Он стоял с поднятым ножом, но нож превратился в перо, замершее над недописанным словом. За секунду до того, как перо скользнуло вниз, она поняла, что обманута. Ее не приносили в жертву на алтаре Изиды. Жрец был орхидеей, темнеющей на ярком диске луны, а она была ритуальной жертвой какому-то орхидейному божеству.
Она почувствовала укол, но это не была смертельная мука. Снова, как во сне, она перевоплотилась в наездницу на родео, привязанную вверх ногами к спине брыкающегося жеребца.
После каждого стремительного броска вверх она опускалась все ниже, то взмывая вверх с точно отмеренным ритмом к колющему толчку, то падая с замирающим от отступающей боли сердцем при выходе тычинки наружу, и так до самого нижнего спуска самых высоких из когда-либо построенных американских горок. И вот, скачка закончилась, и она закачалась в повозке рикши, доверху нагруженной куклами Кьюпай, которых везли на ярмарку, слушая игру шарманок и вдыхая запахи кипящей в масле воздушной кукурузы и вязов.

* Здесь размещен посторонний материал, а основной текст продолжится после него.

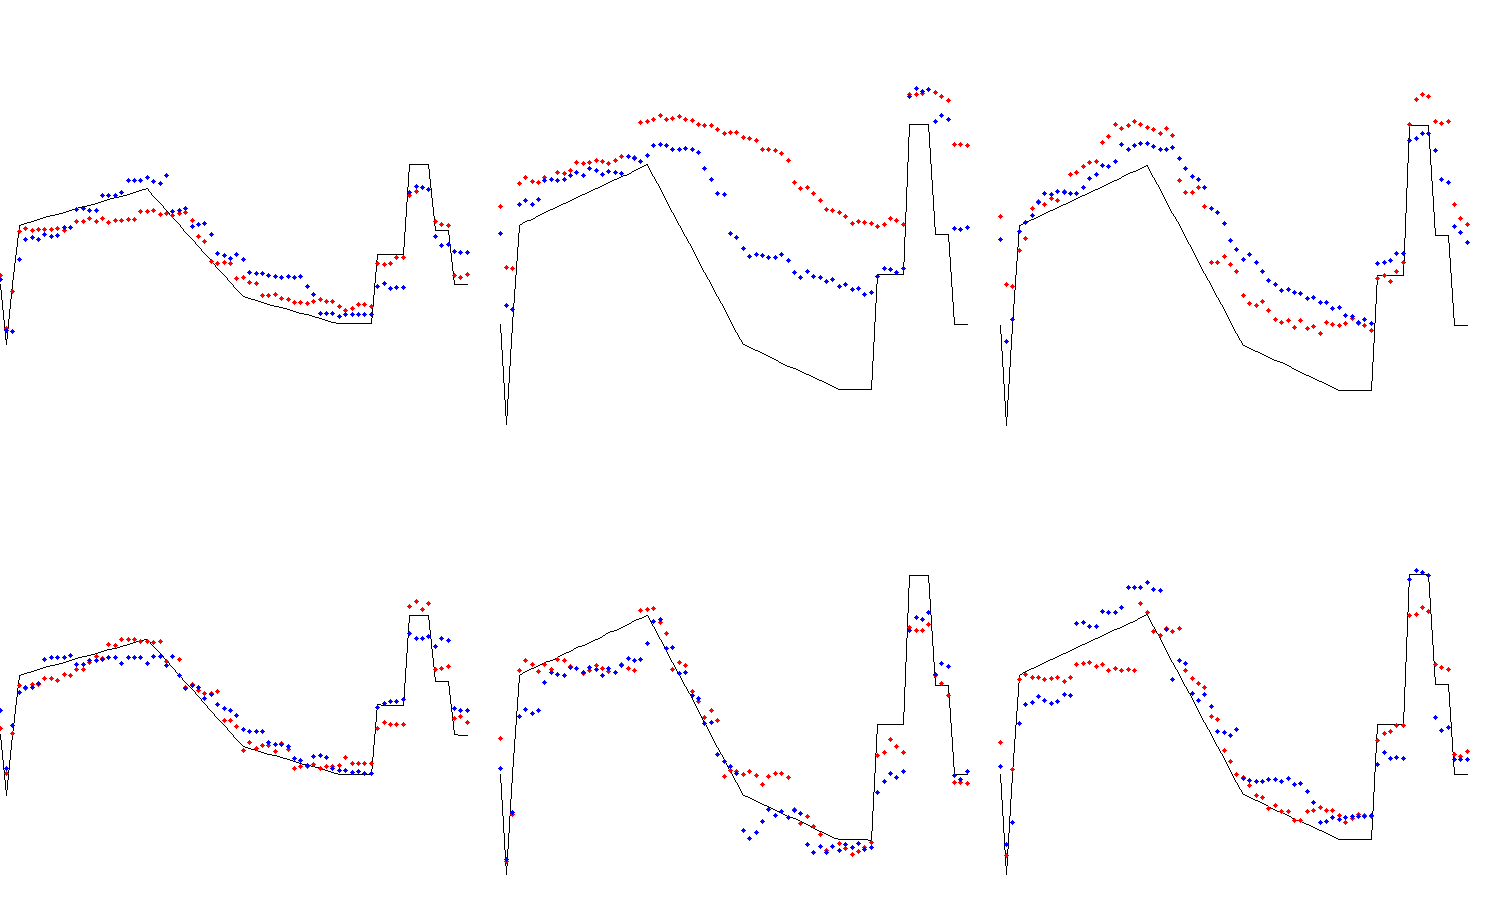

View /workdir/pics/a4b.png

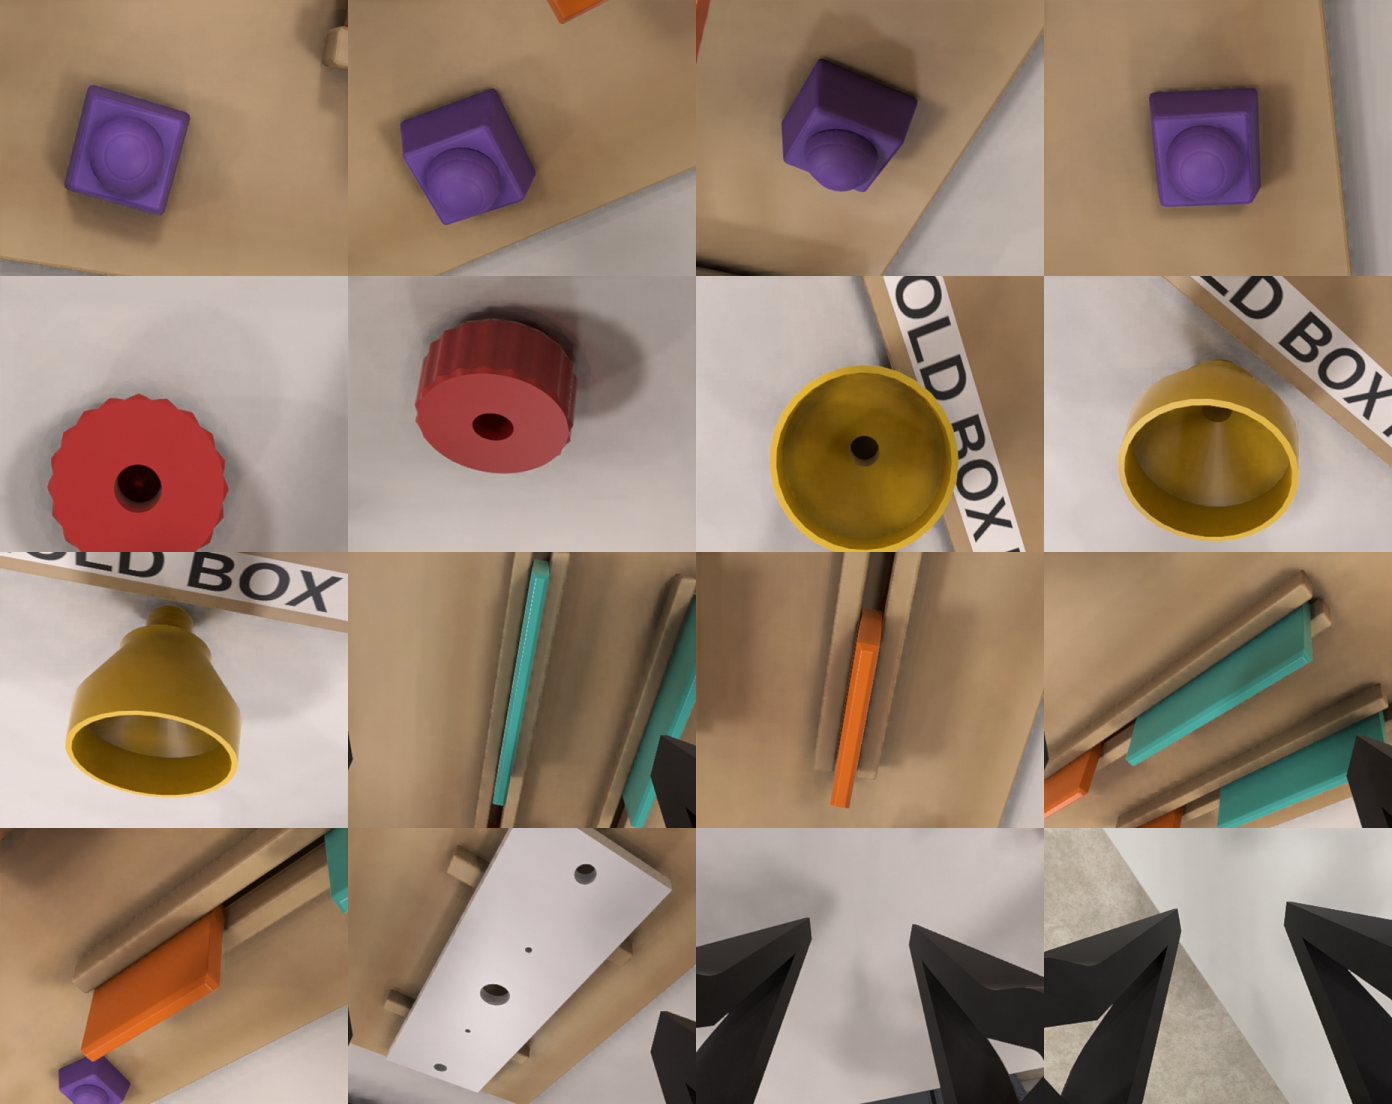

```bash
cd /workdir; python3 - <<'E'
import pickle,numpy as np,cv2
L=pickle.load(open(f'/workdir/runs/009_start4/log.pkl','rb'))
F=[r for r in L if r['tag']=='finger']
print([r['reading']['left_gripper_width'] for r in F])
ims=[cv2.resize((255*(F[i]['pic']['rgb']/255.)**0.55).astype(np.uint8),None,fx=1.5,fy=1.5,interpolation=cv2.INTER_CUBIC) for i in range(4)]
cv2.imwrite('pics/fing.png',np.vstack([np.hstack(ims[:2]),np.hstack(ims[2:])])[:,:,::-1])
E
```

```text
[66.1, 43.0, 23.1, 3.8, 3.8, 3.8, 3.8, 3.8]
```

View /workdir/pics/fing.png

Ее разбудили солнечный свет и Пол, сидящий перед ней на корточках на траве и разрубающий своим мачете что-то, похожее на мускусную дыню. Увидев, что она протирает глаза, он рассек половинку дыни пополам и протянул ей четвертушку, сказав:
— Вот тебе завтрак, лучше которого ты никогда не пробовала.
Лежа на траве, а не в заросли, откуда он ее несомненно вытащил, она могла любоваться его животом, мускулатура которого напоминала стиральную доску, и беспрепятственно перевела взгляд на волнистость мускулатуры его бедер. Пол Тестон был совершенно голый.